The Golden Man
- Cover of the first edition
- Author: Philip K. Dick
- Language: English
- Genre: Science fiction
- Publisher: Berkley Books
- Publication date: 1980
- Publication place: United States
- Media type: Print (paperback)
- Pages: 337 pp
- ISBN: 0-425-04288-X
- OCLC: 6687762

= The Golden Man (collection) =

Short story collection by Philip K. Dick

The Golden Man is a collection of science fiction stories by American writer Philip K. Dick.
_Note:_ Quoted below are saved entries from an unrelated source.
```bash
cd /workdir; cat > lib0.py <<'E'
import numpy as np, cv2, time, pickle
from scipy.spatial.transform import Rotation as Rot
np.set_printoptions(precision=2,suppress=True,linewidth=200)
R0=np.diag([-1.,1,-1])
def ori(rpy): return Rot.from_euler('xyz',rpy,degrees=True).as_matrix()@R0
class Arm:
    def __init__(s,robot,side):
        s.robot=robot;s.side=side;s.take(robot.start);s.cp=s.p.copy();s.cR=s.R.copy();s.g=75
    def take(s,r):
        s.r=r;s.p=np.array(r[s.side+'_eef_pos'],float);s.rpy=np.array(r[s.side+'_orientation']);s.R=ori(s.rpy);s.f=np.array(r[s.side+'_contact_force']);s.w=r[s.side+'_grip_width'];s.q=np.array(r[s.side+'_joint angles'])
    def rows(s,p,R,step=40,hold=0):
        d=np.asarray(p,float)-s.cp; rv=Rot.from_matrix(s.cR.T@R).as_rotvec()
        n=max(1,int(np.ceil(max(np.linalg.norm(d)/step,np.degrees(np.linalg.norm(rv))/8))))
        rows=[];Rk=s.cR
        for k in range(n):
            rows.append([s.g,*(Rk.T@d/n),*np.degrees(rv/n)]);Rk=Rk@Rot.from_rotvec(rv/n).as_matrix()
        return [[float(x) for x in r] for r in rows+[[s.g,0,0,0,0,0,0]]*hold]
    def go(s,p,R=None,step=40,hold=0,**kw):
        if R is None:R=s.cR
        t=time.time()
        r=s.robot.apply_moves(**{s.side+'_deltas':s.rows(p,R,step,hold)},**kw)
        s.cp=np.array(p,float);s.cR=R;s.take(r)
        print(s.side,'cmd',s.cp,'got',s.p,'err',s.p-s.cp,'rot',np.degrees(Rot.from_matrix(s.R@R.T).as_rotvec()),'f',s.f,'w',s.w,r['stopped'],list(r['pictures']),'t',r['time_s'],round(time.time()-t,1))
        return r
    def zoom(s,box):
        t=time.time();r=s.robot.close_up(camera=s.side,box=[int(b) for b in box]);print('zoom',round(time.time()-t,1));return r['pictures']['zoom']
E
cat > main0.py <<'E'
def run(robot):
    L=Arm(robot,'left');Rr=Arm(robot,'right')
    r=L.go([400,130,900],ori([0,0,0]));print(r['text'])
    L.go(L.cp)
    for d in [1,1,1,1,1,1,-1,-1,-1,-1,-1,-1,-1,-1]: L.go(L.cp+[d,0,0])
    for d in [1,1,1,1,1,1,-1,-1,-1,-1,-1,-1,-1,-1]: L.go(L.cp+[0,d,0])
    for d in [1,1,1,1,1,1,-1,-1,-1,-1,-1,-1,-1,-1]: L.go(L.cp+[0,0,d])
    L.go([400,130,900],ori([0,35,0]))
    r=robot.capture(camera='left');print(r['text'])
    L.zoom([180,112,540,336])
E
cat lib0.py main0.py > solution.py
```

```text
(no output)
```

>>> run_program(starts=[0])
It was first published by Berkley Books in 1980. The stories had originally appeared in the magazines If, Galaxy Science Fiction, Beyond Fantasy Fiction, Worlds of Tomorrow, Science Fiction Stories, Orbit Science Fiction, Future, Amazing Stories and Fantasy and Science Fiction

==Contents==

- Foreword, by Mark Hurst
- Introduction, by Philip K. Dick
- "The Golden Man" (1954)
- "Return Match" (1967)
- "The King of the Elves" (1953)
- "The Mold of Yancy" (1955)
- "Not By Its Cover" (1968)
- "The Little Black Box" (1964)
- "The Unreconstructed M" (1957)
- "The War with the Fnools" (1964)
- "The Last of the Masters" (1954)
- "Meddler" (1954)
- "A Game of Unchance" (1964)
- "Sales Pitch" (1954)
- "Precious Artifact" (1964)
- "Small Town" (1954)
- "The Pre-persons" (1974)
- Story Notes
- Afterword

==Reception==
Thomas M. Disch reported that the collection included a wide range of work, from some of Dick's best to outright "turkeys", concluding "Dick is of that stature where even his failures merit publication."